Out-Law / Your Daily Need-To-Know

Out-Law Analysis 3 min. read

Questions for loan market to answer on 'cost of funds' fallbacks as LIBOR replacement


LIBOR, a widely used benchmark for setting loan interest rates, is expected to be discontinued by 2022. Lenders may be considering relying on any 'cost of funds' fallback included in their documents to calculate interest from this time.

These fallbacks allow a lender to calculate interest based on the cost to it of funding the loan. Lending documents typically do not provide guidance on how cost of funds should be calculated, injecting a level of uncertainty and therefore risk of challenge where lenders seek to rely on it.

The Courts have interpreted 'cost of funds' provisions in various contexts, but the provisions can still be interpreted in different ways. It is therefore instructive to apply English law principles of contractual interpretation and ask what a reasonable person would have understood the parties to have meant.

For 'cost of funds' the answer to this may have changed over time. Historically, lenders funded their LIBOR lending activity to a greater extent through the London interbank loan market. So a reasonable person might have the understood that the cost of funds fallback referred to the cost to the lender of borrowing the funds on a matched funding basis on the London interbank market.

However, the proportion of funding provided by non-bank lenders, which may not fund themselves at all on the interbank market, has increased, and in general the volumes of loans funded through the London interbank market has decreased. Add to this the expected discontinuation of LIBOR and the context seems to demand a broader interpretation of the 'cost of funds' fallback.
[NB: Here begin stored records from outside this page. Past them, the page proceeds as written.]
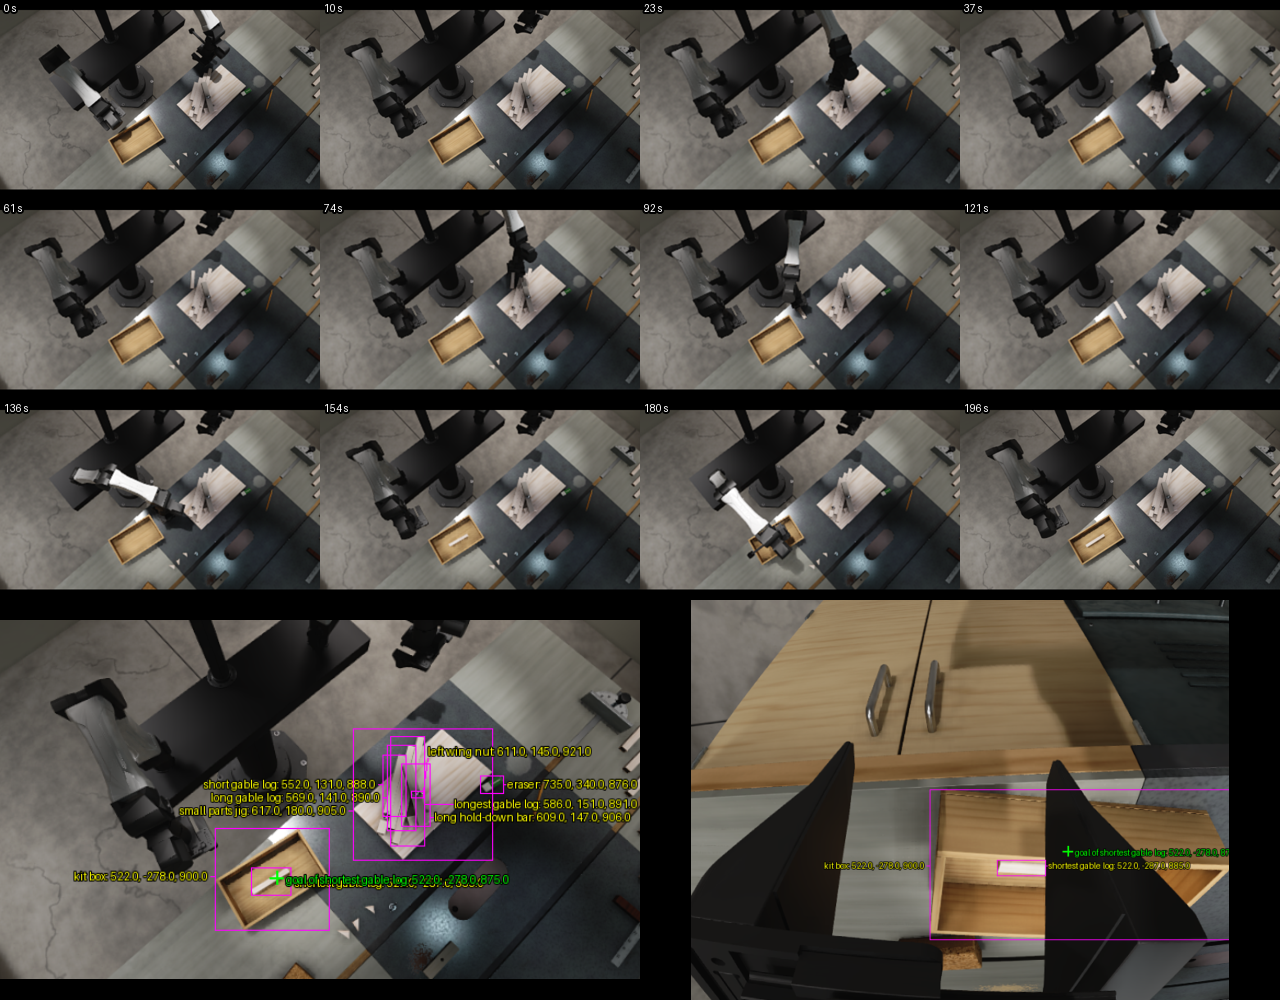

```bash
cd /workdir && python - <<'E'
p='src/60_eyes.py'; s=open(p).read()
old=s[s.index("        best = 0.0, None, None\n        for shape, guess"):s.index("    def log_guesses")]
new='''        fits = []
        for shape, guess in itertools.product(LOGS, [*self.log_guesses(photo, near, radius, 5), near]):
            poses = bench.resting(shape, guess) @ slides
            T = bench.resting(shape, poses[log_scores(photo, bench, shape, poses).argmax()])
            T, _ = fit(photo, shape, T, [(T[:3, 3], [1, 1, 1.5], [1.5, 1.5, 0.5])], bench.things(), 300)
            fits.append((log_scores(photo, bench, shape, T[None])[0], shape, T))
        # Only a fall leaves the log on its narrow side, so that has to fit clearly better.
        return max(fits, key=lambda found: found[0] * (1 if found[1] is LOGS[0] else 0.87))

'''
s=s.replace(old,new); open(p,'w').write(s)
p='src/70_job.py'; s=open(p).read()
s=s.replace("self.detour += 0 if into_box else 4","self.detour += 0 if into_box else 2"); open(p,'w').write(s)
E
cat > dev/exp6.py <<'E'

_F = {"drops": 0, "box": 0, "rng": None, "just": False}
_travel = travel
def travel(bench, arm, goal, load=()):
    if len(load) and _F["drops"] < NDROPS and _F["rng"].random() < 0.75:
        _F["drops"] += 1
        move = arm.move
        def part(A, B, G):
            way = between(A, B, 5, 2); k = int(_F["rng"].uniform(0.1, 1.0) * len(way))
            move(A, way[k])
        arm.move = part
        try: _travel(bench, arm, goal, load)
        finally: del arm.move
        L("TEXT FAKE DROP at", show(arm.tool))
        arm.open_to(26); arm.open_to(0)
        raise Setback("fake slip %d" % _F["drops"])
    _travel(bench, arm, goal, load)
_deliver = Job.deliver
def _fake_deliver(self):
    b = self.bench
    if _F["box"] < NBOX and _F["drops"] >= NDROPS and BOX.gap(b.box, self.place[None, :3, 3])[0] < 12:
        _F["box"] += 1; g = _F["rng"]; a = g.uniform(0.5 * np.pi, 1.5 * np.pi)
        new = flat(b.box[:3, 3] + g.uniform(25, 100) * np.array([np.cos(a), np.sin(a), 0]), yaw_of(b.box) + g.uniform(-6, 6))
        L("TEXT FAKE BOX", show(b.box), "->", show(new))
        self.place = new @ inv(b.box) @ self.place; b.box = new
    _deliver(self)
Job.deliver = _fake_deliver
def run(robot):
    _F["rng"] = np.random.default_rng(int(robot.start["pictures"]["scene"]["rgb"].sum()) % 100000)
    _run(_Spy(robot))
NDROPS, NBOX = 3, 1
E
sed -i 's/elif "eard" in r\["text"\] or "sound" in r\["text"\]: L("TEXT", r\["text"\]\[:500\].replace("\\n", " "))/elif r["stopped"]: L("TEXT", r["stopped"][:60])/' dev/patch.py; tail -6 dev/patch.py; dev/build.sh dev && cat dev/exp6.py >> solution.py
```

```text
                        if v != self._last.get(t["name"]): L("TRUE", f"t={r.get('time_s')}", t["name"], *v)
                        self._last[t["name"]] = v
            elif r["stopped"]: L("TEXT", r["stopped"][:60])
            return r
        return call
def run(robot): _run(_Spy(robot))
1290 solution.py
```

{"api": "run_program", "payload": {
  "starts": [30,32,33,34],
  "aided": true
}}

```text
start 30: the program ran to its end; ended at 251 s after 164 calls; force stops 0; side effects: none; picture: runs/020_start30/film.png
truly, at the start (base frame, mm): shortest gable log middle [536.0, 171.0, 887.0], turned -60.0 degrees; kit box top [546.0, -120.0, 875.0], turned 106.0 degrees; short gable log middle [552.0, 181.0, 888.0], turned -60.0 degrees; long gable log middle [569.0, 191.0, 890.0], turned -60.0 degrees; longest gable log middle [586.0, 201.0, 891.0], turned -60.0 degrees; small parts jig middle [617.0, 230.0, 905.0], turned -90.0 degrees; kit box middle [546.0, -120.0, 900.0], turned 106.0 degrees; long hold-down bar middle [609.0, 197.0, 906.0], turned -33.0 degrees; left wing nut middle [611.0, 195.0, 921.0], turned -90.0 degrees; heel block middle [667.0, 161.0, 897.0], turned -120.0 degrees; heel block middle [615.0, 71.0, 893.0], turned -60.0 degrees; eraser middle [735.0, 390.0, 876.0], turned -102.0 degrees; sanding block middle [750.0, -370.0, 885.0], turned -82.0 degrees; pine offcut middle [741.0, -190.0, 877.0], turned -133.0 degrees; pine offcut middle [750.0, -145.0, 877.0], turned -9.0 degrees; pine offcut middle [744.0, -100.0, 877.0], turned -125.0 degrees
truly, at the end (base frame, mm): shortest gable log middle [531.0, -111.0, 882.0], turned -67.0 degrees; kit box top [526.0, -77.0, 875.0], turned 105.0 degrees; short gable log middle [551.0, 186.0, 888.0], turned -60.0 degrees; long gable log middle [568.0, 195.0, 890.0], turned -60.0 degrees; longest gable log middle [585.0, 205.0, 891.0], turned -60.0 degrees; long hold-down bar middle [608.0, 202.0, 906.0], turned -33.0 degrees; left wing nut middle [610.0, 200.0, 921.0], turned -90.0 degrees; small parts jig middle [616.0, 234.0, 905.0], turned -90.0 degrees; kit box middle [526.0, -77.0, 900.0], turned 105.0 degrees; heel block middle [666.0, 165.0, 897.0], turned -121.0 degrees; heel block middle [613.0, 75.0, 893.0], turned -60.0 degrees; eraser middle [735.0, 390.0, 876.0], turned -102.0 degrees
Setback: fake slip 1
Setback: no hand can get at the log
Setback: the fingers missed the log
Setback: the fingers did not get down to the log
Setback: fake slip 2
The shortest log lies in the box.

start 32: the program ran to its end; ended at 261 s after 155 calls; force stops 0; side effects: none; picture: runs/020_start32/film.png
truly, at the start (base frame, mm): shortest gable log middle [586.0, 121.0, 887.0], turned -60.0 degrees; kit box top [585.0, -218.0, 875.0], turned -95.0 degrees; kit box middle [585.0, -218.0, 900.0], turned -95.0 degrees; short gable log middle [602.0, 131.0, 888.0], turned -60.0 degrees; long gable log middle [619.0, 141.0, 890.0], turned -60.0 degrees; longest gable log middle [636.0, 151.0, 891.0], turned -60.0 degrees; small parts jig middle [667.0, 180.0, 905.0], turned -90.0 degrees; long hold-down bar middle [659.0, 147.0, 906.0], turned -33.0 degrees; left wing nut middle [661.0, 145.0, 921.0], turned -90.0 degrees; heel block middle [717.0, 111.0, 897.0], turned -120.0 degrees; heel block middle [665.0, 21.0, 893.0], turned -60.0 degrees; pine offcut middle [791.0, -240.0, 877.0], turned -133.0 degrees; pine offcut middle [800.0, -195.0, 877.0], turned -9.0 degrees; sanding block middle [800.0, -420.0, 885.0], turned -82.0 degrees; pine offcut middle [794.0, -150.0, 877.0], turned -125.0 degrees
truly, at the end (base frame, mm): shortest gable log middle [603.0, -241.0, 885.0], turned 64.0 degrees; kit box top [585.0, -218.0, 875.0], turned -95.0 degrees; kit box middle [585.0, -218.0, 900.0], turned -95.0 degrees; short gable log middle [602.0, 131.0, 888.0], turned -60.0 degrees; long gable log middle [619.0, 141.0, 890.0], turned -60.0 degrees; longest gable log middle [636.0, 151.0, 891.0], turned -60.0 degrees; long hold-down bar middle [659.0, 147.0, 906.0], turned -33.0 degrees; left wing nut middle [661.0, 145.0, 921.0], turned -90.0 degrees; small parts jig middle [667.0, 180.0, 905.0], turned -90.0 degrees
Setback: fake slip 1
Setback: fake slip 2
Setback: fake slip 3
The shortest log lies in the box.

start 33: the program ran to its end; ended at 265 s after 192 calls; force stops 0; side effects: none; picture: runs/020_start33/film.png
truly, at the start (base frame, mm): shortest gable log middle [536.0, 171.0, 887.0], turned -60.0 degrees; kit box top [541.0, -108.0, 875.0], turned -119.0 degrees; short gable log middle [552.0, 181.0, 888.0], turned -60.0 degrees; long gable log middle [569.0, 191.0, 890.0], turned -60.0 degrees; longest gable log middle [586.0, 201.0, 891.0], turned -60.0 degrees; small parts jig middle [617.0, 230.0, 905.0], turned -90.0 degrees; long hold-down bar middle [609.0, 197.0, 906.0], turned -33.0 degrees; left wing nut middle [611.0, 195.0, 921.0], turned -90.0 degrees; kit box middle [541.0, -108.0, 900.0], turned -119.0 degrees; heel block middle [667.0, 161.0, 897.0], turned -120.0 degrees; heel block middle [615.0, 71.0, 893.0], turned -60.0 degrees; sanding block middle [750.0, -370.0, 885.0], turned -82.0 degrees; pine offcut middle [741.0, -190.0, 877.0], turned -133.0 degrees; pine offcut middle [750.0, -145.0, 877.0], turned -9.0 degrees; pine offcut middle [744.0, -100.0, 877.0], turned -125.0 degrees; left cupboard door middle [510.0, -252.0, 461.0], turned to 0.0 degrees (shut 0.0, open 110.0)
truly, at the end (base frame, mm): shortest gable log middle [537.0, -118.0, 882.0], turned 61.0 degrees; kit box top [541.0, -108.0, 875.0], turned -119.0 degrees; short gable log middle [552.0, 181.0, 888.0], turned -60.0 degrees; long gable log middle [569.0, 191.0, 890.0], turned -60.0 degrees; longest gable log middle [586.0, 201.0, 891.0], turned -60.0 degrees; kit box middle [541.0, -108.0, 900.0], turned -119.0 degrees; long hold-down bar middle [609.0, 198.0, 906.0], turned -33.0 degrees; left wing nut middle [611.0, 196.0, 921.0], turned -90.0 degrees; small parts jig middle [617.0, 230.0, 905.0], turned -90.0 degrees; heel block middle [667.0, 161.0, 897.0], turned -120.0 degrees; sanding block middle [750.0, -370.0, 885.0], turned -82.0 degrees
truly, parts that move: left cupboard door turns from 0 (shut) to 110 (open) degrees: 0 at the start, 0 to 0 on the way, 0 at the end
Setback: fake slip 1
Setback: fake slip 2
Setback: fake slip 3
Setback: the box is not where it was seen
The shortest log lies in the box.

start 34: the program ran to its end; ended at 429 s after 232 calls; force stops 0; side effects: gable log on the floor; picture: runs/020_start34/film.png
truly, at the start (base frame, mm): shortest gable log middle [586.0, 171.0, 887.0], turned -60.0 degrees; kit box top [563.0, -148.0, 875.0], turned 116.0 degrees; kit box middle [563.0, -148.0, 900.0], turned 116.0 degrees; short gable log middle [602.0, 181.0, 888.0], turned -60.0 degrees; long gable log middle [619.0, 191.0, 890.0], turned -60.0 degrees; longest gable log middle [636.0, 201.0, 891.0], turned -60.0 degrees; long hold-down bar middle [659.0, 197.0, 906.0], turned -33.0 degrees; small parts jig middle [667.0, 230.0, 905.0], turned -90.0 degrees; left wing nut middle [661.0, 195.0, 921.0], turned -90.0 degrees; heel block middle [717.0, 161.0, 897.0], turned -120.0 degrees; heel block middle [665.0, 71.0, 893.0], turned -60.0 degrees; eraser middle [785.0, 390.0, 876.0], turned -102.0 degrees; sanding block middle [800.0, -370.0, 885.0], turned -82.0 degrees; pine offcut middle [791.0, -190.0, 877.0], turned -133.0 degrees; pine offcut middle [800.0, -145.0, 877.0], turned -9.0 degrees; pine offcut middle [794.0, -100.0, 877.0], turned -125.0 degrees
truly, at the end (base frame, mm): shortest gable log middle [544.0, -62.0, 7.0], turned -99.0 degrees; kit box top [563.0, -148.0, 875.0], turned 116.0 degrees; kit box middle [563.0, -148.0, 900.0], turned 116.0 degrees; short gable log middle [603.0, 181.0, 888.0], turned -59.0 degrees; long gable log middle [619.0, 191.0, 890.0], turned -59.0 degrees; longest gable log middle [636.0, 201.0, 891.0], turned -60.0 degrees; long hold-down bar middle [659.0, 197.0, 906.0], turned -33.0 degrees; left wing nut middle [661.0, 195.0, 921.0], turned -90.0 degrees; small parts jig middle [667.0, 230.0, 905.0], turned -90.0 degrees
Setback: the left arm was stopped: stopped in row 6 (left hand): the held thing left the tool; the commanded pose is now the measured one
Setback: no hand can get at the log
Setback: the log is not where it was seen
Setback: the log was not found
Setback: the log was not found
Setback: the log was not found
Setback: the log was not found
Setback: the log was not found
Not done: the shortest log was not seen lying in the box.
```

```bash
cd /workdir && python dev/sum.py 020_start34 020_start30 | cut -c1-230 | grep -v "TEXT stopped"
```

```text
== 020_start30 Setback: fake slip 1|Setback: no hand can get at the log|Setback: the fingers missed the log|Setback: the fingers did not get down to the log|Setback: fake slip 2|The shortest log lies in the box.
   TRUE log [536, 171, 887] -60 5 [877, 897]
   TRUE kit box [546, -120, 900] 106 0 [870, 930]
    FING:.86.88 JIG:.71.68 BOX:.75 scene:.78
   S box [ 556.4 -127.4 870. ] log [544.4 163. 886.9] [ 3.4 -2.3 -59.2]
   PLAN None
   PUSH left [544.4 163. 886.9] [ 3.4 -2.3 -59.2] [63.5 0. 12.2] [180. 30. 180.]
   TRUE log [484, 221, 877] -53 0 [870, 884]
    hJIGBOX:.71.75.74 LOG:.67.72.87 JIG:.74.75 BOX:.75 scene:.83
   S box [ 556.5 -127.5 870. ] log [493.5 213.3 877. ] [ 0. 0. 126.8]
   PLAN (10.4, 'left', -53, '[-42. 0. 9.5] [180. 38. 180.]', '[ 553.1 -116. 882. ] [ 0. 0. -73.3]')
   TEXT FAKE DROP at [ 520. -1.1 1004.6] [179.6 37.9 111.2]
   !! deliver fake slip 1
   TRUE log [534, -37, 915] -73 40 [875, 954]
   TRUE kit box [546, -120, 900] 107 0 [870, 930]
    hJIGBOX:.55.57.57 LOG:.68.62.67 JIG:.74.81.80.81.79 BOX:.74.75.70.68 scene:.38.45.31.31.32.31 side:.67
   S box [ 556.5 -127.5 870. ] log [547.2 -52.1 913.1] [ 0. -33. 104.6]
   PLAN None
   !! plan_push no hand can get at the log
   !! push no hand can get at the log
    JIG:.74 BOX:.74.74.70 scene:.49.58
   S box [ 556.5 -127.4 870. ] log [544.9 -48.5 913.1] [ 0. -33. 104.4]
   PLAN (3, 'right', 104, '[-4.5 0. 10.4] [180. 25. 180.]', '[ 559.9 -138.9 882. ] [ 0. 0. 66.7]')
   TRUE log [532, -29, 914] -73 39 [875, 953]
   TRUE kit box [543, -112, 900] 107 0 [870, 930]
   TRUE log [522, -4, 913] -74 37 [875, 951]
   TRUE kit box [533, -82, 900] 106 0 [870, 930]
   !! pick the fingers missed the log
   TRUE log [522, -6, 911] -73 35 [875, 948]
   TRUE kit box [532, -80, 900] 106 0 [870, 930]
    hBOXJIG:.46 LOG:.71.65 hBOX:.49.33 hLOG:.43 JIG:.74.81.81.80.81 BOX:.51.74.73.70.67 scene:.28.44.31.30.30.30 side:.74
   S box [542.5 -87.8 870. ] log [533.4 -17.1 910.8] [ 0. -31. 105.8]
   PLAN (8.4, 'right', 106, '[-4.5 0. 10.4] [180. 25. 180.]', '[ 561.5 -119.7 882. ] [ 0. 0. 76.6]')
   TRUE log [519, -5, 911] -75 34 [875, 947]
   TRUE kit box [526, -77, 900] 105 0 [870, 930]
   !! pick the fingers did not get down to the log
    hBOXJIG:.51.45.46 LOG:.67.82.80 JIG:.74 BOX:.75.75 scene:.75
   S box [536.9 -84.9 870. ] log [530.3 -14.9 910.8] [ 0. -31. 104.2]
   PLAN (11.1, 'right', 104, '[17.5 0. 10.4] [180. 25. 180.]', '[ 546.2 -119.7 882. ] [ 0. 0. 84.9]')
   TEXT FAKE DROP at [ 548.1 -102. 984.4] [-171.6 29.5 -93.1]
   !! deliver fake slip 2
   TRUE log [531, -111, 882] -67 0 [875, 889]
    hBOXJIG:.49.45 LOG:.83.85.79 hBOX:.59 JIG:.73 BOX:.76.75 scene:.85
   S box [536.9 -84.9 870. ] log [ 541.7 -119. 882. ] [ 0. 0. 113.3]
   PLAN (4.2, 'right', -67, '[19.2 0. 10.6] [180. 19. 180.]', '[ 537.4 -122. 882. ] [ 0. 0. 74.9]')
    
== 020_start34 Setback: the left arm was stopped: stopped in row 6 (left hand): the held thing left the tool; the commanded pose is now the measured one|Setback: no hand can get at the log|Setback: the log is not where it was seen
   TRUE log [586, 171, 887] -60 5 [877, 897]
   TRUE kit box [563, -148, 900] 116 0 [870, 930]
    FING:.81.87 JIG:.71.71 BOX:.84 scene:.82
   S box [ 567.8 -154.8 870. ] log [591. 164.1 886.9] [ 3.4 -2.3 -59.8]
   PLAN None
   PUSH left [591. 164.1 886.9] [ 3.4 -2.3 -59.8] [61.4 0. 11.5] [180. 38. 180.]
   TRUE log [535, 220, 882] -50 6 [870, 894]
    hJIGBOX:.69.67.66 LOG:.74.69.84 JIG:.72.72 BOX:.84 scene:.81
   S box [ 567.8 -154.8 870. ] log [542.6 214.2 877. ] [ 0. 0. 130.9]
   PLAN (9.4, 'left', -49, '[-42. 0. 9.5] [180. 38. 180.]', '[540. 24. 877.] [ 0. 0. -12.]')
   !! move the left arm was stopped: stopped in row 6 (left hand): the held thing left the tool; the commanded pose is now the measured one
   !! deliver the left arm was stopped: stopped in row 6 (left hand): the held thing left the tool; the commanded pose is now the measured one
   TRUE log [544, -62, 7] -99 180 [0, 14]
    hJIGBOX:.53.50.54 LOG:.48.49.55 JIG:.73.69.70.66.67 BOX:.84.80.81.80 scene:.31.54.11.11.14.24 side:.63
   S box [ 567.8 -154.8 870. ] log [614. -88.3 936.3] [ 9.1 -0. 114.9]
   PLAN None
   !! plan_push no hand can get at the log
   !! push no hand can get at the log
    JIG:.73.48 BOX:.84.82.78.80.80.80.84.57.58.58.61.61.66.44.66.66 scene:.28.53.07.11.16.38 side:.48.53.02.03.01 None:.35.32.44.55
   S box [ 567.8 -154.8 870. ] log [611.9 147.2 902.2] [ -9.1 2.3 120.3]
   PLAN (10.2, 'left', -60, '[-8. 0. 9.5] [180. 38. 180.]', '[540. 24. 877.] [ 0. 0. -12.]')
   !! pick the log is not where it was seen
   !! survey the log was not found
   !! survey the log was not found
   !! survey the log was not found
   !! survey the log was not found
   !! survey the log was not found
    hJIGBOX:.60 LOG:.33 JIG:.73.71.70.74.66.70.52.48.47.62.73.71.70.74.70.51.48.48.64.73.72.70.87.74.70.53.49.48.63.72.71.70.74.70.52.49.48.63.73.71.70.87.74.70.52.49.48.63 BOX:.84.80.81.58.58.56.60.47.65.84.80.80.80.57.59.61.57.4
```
Three ways it could be defined are:

  • the cost to the lender of funding the relevant amount by borrowing the relevant amount, whether actually or hypothetically;
  • the average cost to the lender of funding all its assets by whatever means, including equity; and/or
  • the cost to the lender of carrying an asset on its balance sheet, taking into account the impact on its equity capital in light of the nature and riskiness of that asset.

Which of these are likely to be what the reasonable person understood the 'cost of funds' fallback to mean?

The carrying cost of an asset (the third option) seems to depart from the philosophy which underpins loan market pricing. Instead of calculating interest by reference to the cost to the bank of funding the loan plus a margin, this methodology requires an assessment of how costly it is to the bank to hold the asset, a cost the lender arguably should have compensated itself for by the margin it charges.

The actual cost to the lender of borrowing the relevant amount, whether on the London interbank market, the capital markets or elsewhere, is perhaps the most straightforward construction. But this suffers from the practical challenge that not all lenders fund their activity wholly or partially by borrowing, and to the extent they do, such a methodology may require isolating which borrowing transactions relate to which funding activity.

The average cost to the lender of funding the loan taking into account all its funding sources has the benefit of being empirically calculable, but suffers from disclosure of what might be considered commercially sensitive information, and use of resource in calculating, and possible compounding, a rate that may vary from day to day and communicating that to administrative parties and borrowers. Leaving aside what might be considered the borrower's understanding of a cost of funds provision, a lender might well claim that this would not have been a reasonable person's understanding of the provision.

This then leaves the hypothetical cost to the lender of borrowing the loan. Where cost of funds fallback provisions do not specifically provide for a calculation based on a hypothetical transaction – meaning what the cost to the lender would have been if it had, for example, funded the loan through borrowing - arguably the fallback requires an actual transaction undertaken by the lender.

Such a construction could be seen as unduly narrow – where lenders are not financing their lending on the London interbank market, the use of LIBOR in contracts is already a notional exercise. It might therefore be possible to argue that a cost of funds fallback calculation could also refer to a hypothetical transaction, and that such an interpretation might be the conclusion that the reasonable person could reach.

These are some of the considerations that lenders will need to consider before relying on any 'cost of funds' fallbacks in their lending documents.